Going to school may have been what I’d always wanted, but now that it was finally happening, I felt panicked. I didn’t know the first thing about fitting in or making friends. As if moving to live in a brand new state with my, up until now, estranged family wasn’t hard enough, I also had to go to school for the very first time in less than twenty-four hours. It was all so overwhelming.
“Indeed. But on the bright side, you’ll have your own personal driver,” Martin offered, seeming to note my disappointment.
I frowned, wondering how that could be a bright side. I’d always kind of wondered what it would be like to ride on a school bus, getting the full high school experience. I also wasn’t sure if having my own driver could make things embarrassing by drawing unnecessary attention to me, but Aunt Regina’s house was so far away from town that I doubted there was a school bus that came to this neck of the
Then again, maybe there was a bright side. Would I have really wanted to stand outside waiting for a school bus knowing that there were wolves nearby?
After we finished eating our cheesecake, Marie led me to the one room that she and Martin hadn’t shown me during the grand tour of the rest of the house: my bedroom. It was on the second floor, right next door to Callie’s room.

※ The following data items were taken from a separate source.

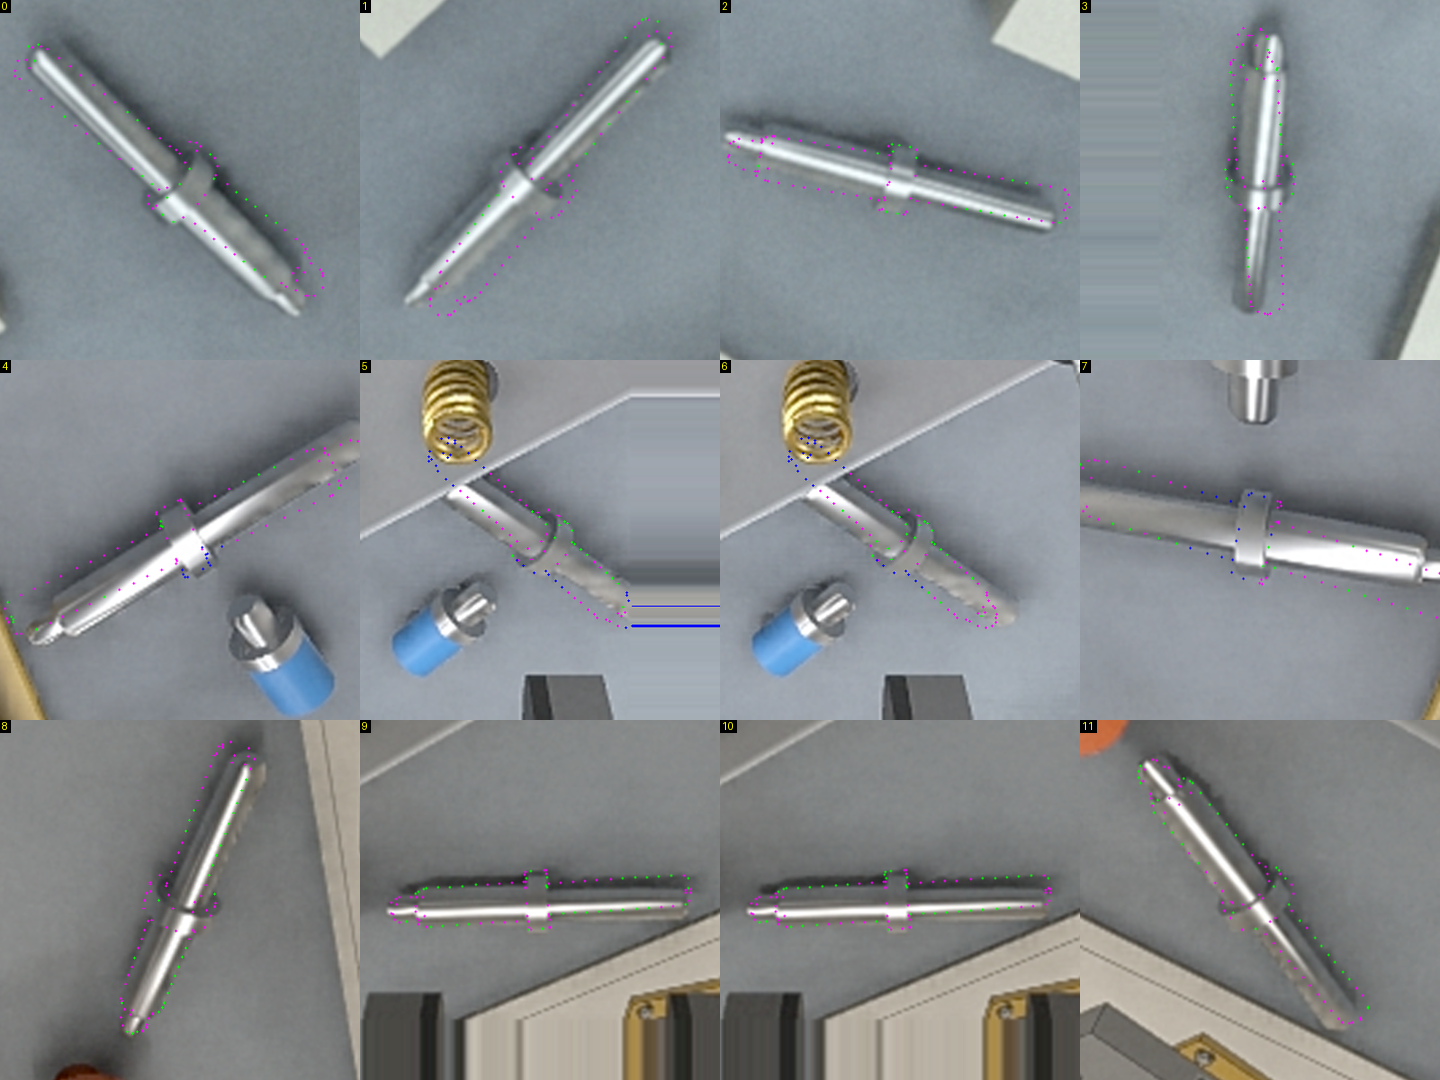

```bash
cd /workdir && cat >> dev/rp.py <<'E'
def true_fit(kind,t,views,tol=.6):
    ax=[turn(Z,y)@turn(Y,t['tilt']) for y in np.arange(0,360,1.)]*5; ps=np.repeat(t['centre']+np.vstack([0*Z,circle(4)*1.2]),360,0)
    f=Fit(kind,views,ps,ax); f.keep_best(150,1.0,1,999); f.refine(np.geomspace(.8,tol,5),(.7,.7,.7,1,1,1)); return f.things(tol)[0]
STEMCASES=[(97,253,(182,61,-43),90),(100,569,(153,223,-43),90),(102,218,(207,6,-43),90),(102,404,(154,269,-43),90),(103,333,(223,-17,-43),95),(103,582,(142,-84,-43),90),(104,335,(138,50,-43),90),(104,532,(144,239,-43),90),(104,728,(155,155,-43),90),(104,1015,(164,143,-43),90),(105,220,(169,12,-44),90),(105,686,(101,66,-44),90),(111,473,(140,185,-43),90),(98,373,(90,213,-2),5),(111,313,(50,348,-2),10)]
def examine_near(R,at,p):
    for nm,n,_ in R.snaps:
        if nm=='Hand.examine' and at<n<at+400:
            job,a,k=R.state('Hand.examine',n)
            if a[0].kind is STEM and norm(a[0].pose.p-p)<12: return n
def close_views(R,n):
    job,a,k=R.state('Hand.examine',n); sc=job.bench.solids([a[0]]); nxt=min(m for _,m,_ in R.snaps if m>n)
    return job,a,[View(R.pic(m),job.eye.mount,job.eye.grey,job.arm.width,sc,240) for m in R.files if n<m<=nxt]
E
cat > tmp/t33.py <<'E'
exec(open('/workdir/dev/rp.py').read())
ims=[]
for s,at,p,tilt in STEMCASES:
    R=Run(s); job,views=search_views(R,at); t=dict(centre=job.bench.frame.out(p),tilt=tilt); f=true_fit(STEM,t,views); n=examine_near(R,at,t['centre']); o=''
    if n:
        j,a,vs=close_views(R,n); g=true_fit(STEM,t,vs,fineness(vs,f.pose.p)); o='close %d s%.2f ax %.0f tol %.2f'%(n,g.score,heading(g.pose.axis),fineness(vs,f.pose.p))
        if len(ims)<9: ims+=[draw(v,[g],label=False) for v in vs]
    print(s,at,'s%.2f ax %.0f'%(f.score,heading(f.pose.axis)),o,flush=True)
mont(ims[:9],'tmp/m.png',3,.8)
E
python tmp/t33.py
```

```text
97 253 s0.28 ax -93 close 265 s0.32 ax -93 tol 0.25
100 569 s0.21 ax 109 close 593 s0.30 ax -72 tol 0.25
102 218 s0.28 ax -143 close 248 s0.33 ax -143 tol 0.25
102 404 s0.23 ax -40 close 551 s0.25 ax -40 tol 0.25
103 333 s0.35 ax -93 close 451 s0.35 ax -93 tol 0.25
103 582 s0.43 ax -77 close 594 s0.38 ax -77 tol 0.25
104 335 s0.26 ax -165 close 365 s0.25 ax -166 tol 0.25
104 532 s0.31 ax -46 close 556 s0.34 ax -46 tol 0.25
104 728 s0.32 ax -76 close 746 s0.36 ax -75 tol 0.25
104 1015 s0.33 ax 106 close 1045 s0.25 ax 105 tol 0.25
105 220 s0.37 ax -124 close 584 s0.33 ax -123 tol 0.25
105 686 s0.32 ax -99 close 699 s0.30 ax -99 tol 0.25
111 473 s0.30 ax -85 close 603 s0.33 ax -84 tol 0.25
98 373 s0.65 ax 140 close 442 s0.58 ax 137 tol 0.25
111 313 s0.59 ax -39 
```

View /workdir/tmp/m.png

When Marie opened the door, I held in my gasp. It was more than I ever could have hoped for. The room was large and spacious, decorated mostly in turquoise with brown and white accents.
Marie glanced over her shoulder at me. “Do you like it?”
“It’s beautiful,” I whispered.
“I thought so, too.” She sat down on the bed, running her hands over the paisley patterned comforter. “Do you need any help unpacking?”
I glanced down at my bags, suddenly feeling somewhat possessive over their contents. It wasn’t that I couldn’t have used the help. It was just that I needed to unpack – and deal with what unpacking really meant – on my own.
“I think I’ll be okay,” I told Marie. “But thank you for offering.”
“No problem. If you change your mind, just let me know.”
“I will,” I promised.
With a smile, she rose to her feet and headed for the door. She stepped out into the
hallway, leaving me alone in the room I would call home for the next two years.